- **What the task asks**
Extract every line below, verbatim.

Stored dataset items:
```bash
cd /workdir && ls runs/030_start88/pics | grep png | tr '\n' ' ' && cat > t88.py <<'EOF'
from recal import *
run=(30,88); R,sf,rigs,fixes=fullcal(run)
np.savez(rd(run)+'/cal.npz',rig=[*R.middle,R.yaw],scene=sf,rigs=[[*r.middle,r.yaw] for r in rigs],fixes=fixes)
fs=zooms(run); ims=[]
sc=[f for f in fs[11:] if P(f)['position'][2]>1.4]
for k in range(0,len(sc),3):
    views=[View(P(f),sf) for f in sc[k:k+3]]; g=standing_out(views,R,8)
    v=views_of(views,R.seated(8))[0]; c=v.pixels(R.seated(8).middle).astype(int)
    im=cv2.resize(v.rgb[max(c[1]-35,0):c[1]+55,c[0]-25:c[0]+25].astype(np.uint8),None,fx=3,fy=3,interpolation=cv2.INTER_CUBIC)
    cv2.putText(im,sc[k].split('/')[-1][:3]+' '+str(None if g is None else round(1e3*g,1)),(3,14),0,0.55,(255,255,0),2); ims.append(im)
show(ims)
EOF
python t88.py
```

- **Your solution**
```bash
cd /workdir && ls runs/030_start88/pics | grep png | tr '\n' ' ' && cat > t88.py <<'EOF'
from recal import *
run=(30,88); R,sf,rigs,fixes=fullcal(run)
np.savez(rd(run)+'/cal.npz',rig=[*R.middle,R.yaw],scene=sf,rigs=[[*r.middle,r.yaw] for r in rigs],fixes=fixes)
fs=zooms(run); ims=[]
sc=[f for f in fs[11:] if P(f)['position'][2]>1.4]
for k in range(0,len(sc),3):
    views=[View(P(f),sf) for f in sc[k:k+3]]; g=standing_out(views,R,8)
    v=views_of(views,R.seated(8))[0]; c=v.pixels(R.seated(8).middle).astype(int)
    im=cv2.resize(v.rgb[max(c[1]-35,0):c[1]+55,c[0]-25:c[0]+25].astype(np.uint8),None,fx=3,fy=3,interpolation=cv2.INTER_CUBIC)
    cv2.putText(im,sc[k].split('/')[-1][:3]+' '+str(None if g is None else round(1e3*g,1)),(3,14),0,0.55,(255,255,0),2); ims.append(im)
show(ims)
EOF
python t88.py
```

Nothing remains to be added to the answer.